As part of our series on each of the five strategic levers included in the Pathways to an Inclusive Economy: The Future of Workers Task Force Blueprint, Gregory J Morris sat down with Laurie R. Dien, Vice President/Executive Director for Programs, The Pinkerton Foundation.
Gregory J Morris, NYCETC: What do you think about metrics as a funder? What is it that you’re expecting to hear and learn from a provider?
Laurie R. Dien, The Pinkerton Foundation: Normally we ask our grantees to let us know what outcomes they will report on. But with workforce programs I expect specific program outcomes. Why is that? Because their bread and butter are the numbers related to recruitment and enrollment, graduation from training, number of certifications earned, placing participants in jobs and retention. And these numbers aren’t collected for the sake of collecting data—they help determine the bright spots and the pain points. What’s working and what isn’t working? It’s easy for funders to compare a body of workforce development programs with numbers. But each program has its own set of demographics so they can’t be clumped together and compared. One workforce program may work with a more vulnerable group than another. It’s not effective to compare apples to oranges. Public/Private Ventures did the famous Apples to Apples report on benchmarking. That was very influential for the field. We need to know the context around each metric and what makes each metric successful or challenging per different demographics.
I think if we – as a field – pulled together and were open about metrics, we can really drill down and know what works and what doesn’t work. Of course, over time this all needs to be reassessed because our knowledge of what works evolves. For example, the field is still trying to figure out the employer engagement piece. How do employers help determine training curricula so that we know that we’re not just training and praying? And how does it relate to placement? The other added piece now is how employers make themselves sensitive to different populations who are being hired.
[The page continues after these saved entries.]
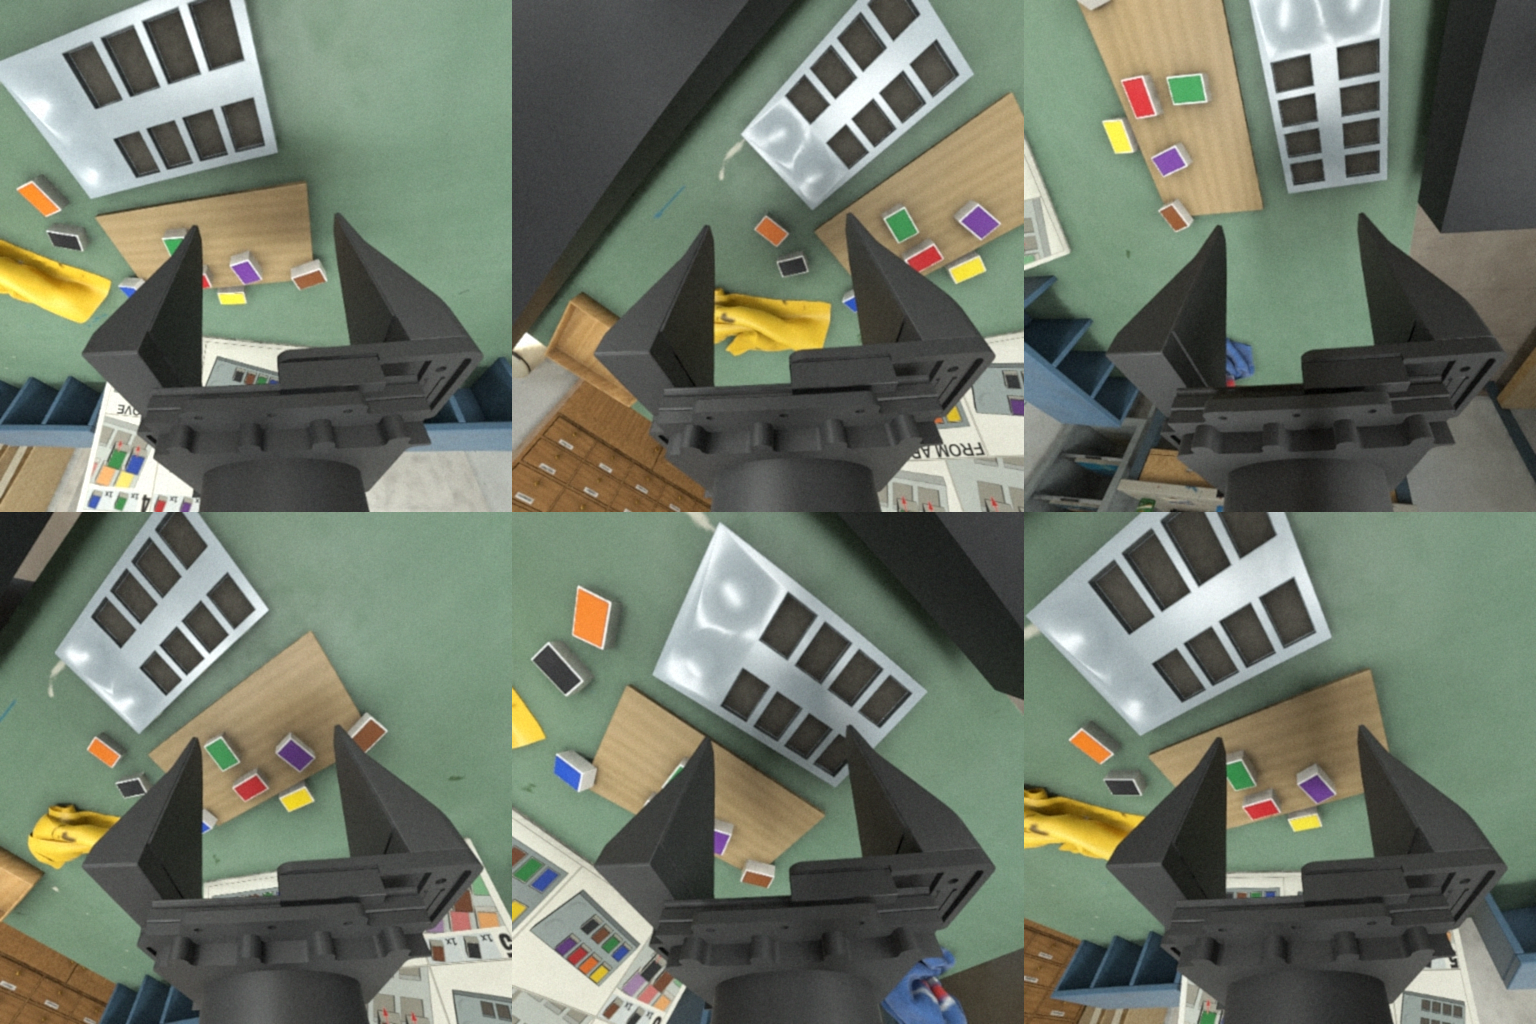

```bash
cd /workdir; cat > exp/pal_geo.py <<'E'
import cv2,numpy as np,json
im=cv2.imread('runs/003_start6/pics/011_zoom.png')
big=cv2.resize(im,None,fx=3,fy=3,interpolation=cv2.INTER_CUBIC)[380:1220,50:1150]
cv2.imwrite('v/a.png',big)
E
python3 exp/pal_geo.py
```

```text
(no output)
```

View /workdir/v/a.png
Morris: What is the history of benchmarking? There had been an effort to think about using benchmarking tools in the past. Why wasn’t that adopted?
Dien: Outside of New York City, it was adopted. I think benchmarking was a bit ahead of its time when it started in New York City. Technology wasn’t as advanced as it is now. So it fell away. People get tired. We talk about our workforce system being siloed. I think it is fatigued. But bringing benchmarking back makes sense to me. It’s very pragmatic… We have great programs in New York City, but we’re just not drilling down on what we’ve got. We’re looking for the next new thing. And with each new administration, they are too.
Workforce programs are also fatigued because of post-Covid hiring freezes, layoffs. Because organizations are so fatigued, we’ve lost ground. I don’t think the agencies are remembering the value of data as a way of feeding back knowledge into their programs to make them better. Organizations shouldn’t do this alone. One of the best components of benchmarking was the learning networks that were created. Everybody shared their data and delved into it. Providers came together to analyze the data- What’s working, what’s not working? How are you doing this? What can be done better? No one could say, “no that’s not possible.” Because someone was making “that” possible. It was a field of providers—the City’s partners– working together.
There’s no question that all funders are looking for outcomes from workforce development organizations. How we each come to it is different- and we’re no better than the City. We’re supposed to be the ones who listen to our grantees and try to help them. We should be helping our grantees figure out how to do their work better. We trust that the programs want to do quality work. Collectively—providers, funders and the City- could decide on what outcomes should be reported so that workforce development organizations could provide one report and focus on their work.
Morris: What’s it’s like to be in your position? I think we as providers – or historically, as a provider – I didn’t necessarily know what you were up against. I knew there was probably going to be some sort of template I had to respond to. I knew that there was going to be some sort of timeline. I knew that you had a slate of organizations either that you were already funding or that you were seeking to fund. I didn’t know then what else you were going through-
Dien: I think the most important thing to remember. In most cases, this money is not “our money.” We report to boards. It’s each board’s fiduciary responsibility to decide on which grants get passed and which grants don’t get passed. Most of us also don’t have unlimited funds, so difficult decisions need to be made.
Morris: There is an on-going conversation about braided public and private funding and the establishment of a Talent Investment Fund. Is that a strategy that you think can work as is?
Dien: Our board would not be interested in providing all our workforce money into a pool. They are paying me and my colleagues to work with grantees — we take listening to and learning from our grantees very seriously. As well as working with our grantees to help them. As far as promoting a unified system, I go back to the learning communities of providers as an important tool in raising the quality of work in a field. First, we need to understand as a field what works. But even before we do that, we need the infrastructure to capture the data. Organizations need the technology and especially need to train staff on how to use platforms like Salesforce. A nice by-product is that you are investing in and lifting up your own staff. And hopefully you will be able to pay them more because they are building new skills. We need to fund infrastructure and create an army of data administrators for nonprofits—that would be a good Talent Investment Fund.